If anything, the ease of launching an MVP should prove what many folks already know - coding is not the bottleneck that prevents business success. It is the tool that allows you to step up to the starting line.
It's not about cloning and selling your own app. It's about using app that you are paying for, by cloning it using AI.
An app that you now have to maintain. The point of spending $5 a month is not to have to deal with that hassle. It makes zero sense to do it to save money. SaaS customers really aren’t in the business of SaaS cloning.
The only people that might look into cloning an existing business are competitors, and by virtue of being competitors they already were a danger to the business.
Companies are happy to pay for SaaS products that are being run by a team of people who are experts in that domain and are also responsible for anything that goes wrong. Cloning something in house, no matter how it's done, doesn't bring you the subject matter experts and it shifts the responsibility/blame internally.
I make online software so advanced that nobody knew it was even possible to begin with. So I think I'm good, AI can try all day long.
And I'm not even joking.
I have replaced software that costs a pretty penny per month.
This was possible since opus 4.6... Im probably an outlier though and I don't actually think the practice is very widespread.
Customer service is a moat that can justifies premium pricing.
Premium pricing segments the market for customers who see value in what you do.
And premium pricing allows you to afford customer service.
Start? We're well past that. If your SaaS is just a fancy wrapper on some CRUD it's already been cloned by AI a dozen times. Even if it has some level of sophistication, unless there is a trove of data that only you have access to, it's already been cloned.
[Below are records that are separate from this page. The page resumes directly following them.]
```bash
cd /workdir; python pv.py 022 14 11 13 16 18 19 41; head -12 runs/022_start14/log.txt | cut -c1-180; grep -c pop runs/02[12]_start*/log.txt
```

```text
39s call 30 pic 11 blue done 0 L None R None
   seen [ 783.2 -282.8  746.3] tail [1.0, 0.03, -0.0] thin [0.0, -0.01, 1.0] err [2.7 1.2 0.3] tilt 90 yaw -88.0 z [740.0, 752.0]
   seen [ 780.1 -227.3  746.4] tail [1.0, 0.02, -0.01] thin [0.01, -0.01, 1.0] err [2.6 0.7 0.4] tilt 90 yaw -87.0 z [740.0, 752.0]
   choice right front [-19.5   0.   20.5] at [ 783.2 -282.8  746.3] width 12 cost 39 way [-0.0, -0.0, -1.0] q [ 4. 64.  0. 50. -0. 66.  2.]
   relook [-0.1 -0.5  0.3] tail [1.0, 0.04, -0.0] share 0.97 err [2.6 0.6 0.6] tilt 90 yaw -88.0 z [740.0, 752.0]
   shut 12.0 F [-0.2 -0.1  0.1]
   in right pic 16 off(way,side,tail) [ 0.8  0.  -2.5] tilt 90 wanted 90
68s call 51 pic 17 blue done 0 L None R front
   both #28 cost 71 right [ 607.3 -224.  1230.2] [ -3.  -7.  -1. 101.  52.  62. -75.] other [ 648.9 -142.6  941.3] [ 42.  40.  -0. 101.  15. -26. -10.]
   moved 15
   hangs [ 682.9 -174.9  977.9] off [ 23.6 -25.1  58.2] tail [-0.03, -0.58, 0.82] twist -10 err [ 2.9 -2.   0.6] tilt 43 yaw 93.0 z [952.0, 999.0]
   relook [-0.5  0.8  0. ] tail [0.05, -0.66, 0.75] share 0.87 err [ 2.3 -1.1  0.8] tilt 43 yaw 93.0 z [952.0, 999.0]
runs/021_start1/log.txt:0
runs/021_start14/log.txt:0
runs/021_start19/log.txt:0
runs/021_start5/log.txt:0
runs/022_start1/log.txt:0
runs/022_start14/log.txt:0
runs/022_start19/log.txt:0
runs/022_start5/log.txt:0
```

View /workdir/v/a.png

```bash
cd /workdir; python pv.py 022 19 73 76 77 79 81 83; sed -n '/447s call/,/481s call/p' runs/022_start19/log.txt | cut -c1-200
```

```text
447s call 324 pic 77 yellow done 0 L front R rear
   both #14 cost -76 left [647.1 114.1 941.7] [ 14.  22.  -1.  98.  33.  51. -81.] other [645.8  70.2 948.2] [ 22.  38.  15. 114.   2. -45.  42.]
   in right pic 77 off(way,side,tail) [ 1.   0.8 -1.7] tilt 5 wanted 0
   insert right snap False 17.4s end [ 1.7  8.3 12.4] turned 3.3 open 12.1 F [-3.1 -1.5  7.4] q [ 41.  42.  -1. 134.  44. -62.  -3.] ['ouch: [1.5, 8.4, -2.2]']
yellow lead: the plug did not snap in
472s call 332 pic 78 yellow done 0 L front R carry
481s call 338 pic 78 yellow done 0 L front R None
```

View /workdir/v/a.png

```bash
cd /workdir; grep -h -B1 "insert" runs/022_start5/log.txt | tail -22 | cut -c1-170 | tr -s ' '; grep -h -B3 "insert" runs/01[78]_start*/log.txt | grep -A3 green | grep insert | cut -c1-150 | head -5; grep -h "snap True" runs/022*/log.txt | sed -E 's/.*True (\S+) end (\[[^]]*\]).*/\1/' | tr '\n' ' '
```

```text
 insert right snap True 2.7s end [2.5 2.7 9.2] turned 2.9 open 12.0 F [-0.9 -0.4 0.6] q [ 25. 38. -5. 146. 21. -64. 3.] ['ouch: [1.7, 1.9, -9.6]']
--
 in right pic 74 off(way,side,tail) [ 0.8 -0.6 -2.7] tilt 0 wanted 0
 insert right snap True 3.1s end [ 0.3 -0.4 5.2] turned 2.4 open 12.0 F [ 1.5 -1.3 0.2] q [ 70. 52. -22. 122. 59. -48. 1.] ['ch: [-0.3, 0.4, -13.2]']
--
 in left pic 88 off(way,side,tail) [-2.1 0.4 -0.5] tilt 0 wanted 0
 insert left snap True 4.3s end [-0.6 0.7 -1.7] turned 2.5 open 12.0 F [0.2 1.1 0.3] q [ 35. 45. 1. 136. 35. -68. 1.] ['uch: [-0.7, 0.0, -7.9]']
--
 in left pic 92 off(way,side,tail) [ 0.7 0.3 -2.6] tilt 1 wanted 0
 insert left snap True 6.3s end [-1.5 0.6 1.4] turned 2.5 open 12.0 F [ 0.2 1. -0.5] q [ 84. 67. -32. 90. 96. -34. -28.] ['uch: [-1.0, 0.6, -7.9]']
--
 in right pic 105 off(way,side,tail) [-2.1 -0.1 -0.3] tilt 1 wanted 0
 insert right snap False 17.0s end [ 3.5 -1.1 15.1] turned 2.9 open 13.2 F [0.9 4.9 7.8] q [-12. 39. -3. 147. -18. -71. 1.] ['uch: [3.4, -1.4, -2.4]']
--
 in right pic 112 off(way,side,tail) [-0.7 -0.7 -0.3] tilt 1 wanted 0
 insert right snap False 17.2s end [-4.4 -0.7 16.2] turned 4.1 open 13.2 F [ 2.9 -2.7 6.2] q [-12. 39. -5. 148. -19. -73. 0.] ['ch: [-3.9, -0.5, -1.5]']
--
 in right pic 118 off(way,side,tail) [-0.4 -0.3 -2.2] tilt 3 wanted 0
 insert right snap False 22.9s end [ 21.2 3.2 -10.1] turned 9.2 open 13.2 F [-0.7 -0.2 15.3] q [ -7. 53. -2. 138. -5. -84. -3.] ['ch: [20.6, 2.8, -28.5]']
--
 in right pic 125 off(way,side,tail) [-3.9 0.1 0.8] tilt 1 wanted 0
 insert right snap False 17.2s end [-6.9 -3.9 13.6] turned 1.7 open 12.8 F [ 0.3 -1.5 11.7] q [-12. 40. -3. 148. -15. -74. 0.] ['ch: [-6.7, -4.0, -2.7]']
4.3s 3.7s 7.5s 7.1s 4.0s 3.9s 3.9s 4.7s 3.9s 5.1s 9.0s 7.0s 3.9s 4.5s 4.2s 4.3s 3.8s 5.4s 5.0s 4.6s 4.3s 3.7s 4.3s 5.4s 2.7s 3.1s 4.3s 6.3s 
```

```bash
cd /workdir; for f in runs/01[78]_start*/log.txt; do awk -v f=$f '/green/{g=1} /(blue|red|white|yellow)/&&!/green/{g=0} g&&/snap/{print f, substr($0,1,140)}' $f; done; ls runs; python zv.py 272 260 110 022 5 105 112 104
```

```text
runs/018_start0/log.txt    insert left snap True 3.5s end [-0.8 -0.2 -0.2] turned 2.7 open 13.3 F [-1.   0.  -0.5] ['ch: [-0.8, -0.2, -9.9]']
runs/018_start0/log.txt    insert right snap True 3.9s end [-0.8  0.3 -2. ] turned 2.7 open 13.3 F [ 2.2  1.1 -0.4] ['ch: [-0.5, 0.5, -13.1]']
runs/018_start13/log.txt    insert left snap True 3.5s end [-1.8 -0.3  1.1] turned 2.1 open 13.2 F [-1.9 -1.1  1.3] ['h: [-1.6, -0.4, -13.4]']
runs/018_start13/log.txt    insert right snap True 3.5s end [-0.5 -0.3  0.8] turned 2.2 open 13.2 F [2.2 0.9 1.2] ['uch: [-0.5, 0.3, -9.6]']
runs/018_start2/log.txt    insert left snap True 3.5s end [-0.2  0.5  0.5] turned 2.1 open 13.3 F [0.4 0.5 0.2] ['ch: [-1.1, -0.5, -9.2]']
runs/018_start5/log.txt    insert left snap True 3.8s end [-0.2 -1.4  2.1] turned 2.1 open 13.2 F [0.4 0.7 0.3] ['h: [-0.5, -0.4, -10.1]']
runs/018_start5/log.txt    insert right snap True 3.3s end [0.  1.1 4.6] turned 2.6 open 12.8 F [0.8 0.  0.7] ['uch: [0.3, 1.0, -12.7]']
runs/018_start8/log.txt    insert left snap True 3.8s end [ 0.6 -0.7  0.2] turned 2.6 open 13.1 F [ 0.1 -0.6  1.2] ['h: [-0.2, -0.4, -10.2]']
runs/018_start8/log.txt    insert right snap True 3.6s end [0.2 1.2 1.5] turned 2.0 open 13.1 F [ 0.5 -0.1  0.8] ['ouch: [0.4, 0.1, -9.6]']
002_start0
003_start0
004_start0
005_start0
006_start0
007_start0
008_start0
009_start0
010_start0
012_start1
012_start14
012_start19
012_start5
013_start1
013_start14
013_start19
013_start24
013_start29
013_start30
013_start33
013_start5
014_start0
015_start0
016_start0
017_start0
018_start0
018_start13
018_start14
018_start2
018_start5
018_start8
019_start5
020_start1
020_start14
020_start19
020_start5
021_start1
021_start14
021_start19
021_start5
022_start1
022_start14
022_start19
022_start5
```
Have to train on top of the models or have some sauce not publically available.
Hard part has never been building software anyway ita getting clients and building trust with them.
You did not get my point. My point was about if user just start cloning apps they are already using.
This doesn’t work now unfortunately as described. Cloning is multi-months effort and it’s hard even when you know what you’re doing. If you want to have a sellable clone, it’s even harder challenge as users wouldn’t tolerate sloppy work when better alternatives exist.
You just discovered the SaaSpocalypse that began around January this year.
Is there an actual SaaSpocalypse, or just people saying it is going to happen? Because I haven’t seen it with my eyes, and it’s not like business owners are flooding to HN to complain how AI has killed their business.
I'm not sure "SaaSpocalypse" is anything more than hyperbole, but there is a grain of truth behind the thought - What I'm seeing is not companies saying "We should re-write this product we use" as much as it is resellers saying "We can be more than middle-men if we create our own."
What's going away is really shitty business models out of spite. I'd rather not build it myself, I'd rather just pay someone else to do it, but if the vendor is being a bunch of shitheads, I'll roll up my sleeves and replace them.